Pronunciation:/ˌsɛr(ə)nˈdɪpɪti/

noun

[mass noun]  the occurrence and development of events by chance in a happy or beneficial way:  a fortunate stroke of serendipity

[count noun]  a series of small serendipities

These definitions, plucked from the Oxford English Dictionary’s online edition, are accompanied in characteristic OED fashion by an account of the word’s “origin”:  “coined by Horace Walpole, suggested by The Three Princes of Serendip, the title of a fairy tale in which the heroes ‘were always making discoveries, by accidents and sagacity, of things that they were not in quest of.””  http://www.oxforddictionaries.com/view/entry/m_en_gb0756730#m_en_gb0756730

Already, then, my interrogation of the significance of “serendipity” exemplifies serendipity, offers itself as an example of what the word, from its putative “origin,” means to say.  I certainly was not in quest of a fairy tale that, in more years than I care to count as a student and teacher of comparative literature, I had never read, in any language (could this in any way be connected to the fact that I still have outstanding student loans?).  How peculiar, then, to be prompted (no doubt in part by my recent reading of Clay Shirky, a great champion of the cognitive surplus behind Wikipedia), to find myself clicking from the OED entry on “serendipity” to the free encyclopedia’s account of The Three Princes of Serendip.  Allow me to recount some of what I learned.

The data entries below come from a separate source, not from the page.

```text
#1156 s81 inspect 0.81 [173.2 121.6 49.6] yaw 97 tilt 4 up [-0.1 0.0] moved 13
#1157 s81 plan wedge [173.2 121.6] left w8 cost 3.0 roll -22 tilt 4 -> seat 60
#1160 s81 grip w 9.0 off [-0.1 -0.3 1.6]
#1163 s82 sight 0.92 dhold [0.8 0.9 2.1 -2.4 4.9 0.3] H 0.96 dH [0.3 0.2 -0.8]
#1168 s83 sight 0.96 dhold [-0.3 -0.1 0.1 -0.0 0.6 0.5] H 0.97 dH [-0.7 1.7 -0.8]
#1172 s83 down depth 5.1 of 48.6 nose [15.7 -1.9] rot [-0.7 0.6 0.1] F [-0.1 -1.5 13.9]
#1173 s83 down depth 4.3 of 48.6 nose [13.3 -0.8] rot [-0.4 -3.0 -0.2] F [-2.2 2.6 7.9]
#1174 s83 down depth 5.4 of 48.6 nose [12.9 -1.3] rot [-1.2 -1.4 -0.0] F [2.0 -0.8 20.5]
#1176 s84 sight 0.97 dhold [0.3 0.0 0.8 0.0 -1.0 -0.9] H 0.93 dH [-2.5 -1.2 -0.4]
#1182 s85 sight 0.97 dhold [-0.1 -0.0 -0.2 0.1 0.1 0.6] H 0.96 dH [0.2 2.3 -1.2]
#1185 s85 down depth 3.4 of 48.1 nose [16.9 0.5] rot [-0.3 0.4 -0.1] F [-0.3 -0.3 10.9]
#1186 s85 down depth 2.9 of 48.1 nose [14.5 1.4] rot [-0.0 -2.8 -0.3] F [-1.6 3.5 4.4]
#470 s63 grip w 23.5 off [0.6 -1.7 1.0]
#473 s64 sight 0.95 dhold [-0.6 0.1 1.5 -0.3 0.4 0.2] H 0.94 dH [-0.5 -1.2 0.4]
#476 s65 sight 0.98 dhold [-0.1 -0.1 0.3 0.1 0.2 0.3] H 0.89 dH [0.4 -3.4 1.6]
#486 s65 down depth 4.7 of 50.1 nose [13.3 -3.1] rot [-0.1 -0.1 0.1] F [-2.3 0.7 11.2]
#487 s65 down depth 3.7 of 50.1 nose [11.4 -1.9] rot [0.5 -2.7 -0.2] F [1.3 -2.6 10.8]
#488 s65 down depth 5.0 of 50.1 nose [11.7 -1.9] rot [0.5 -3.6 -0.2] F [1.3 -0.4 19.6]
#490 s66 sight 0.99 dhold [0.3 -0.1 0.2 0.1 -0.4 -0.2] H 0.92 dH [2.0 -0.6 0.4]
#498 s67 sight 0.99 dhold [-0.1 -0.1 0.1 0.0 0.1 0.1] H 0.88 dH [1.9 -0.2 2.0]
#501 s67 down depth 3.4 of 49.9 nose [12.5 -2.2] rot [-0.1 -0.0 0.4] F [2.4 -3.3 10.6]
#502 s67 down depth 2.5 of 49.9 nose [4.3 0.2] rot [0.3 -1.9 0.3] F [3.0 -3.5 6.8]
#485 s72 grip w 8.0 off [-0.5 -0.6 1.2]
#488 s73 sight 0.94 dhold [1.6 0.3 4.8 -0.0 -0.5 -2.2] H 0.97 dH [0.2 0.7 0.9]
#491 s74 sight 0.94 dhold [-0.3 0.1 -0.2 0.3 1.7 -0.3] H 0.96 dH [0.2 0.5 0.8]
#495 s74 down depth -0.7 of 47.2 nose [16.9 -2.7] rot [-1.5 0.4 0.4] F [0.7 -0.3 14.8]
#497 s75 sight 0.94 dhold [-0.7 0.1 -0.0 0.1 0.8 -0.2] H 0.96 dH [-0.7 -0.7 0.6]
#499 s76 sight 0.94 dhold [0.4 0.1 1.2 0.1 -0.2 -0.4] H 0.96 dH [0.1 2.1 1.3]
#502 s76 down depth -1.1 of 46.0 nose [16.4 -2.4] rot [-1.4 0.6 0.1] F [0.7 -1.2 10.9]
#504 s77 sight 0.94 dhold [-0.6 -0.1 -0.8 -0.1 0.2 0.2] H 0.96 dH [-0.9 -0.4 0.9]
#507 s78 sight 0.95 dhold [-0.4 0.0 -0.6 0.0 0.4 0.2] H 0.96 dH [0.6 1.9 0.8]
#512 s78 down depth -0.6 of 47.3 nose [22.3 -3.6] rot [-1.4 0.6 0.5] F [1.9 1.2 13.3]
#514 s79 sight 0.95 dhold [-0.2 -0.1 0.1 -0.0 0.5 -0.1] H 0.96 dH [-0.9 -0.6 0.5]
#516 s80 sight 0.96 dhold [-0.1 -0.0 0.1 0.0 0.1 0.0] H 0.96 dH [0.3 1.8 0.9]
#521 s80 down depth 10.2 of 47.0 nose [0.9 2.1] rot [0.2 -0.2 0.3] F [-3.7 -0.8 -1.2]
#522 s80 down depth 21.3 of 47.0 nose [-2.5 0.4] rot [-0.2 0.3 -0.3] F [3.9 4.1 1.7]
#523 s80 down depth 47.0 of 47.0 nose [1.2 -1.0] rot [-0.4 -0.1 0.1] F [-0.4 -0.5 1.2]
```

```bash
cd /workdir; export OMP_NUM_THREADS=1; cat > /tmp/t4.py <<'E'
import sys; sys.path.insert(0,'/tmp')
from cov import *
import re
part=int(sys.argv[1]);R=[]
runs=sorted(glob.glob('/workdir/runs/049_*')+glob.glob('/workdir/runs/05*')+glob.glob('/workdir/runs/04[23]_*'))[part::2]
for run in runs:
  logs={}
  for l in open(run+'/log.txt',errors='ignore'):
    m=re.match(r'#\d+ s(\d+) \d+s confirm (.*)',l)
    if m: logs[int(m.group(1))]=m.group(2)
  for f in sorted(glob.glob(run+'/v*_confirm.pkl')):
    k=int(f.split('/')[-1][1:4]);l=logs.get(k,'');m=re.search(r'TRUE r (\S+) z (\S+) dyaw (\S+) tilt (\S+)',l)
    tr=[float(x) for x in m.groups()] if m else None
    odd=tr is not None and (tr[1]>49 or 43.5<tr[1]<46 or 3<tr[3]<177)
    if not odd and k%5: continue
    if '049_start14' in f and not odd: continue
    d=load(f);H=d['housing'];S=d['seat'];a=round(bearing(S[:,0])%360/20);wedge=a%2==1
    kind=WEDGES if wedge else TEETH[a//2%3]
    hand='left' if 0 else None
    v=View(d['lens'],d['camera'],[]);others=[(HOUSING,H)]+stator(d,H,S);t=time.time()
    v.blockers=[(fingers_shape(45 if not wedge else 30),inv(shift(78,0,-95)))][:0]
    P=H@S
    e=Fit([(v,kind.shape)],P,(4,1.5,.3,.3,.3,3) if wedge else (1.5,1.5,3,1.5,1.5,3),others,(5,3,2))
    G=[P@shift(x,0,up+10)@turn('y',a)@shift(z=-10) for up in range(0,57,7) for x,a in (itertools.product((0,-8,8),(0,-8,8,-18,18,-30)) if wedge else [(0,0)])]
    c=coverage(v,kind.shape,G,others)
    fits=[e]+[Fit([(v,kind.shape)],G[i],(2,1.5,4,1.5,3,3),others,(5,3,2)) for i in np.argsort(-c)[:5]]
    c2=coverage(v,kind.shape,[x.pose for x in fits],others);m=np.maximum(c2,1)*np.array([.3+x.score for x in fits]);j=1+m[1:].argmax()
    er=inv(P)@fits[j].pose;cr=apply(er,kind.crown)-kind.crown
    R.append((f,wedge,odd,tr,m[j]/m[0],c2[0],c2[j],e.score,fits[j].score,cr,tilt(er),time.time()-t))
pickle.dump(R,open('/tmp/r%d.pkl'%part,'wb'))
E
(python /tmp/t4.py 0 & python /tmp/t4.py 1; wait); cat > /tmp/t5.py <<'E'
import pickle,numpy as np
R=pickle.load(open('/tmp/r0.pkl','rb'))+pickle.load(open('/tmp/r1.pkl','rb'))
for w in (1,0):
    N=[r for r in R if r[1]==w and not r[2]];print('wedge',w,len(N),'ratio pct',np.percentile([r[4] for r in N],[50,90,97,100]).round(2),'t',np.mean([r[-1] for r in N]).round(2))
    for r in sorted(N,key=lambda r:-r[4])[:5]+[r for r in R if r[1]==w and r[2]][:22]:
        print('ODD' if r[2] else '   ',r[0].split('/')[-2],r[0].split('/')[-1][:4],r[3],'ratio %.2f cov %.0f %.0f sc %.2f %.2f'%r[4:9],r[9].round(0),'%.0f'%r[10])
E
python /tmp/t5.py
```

The Three Princes of Serendip is the English version of the Peregrinaggio di tre figluoli del re di Serendippo published by Michelle Tramezzino in Venice in 1557.  Tramezzino claimed to have heard the story from one Christophero Armeno who had translated the Persian fairy tale into Italian adapting Book One of Amir Khusrau’s Hasht Bihisht of 1302.  The story first came to English via a French translation, and now exists in several out-of-print translations.  Serendip is the Persian name for Sri Lanka.

I am riveted as I go on to read that

The story has become known in the English speaking world as the source of the word serendipity, coined by Horace Walpole because of his recollection of the part of the “silly fairy tale” where the three princes by “accidents and sagacity” discern the nature of a lost camel.   http://en.wikipedia.org/wiki/The_Three_Princes_of_Serendip

So, what do a lost camel and the future of journalism have in common?  Stay tuned.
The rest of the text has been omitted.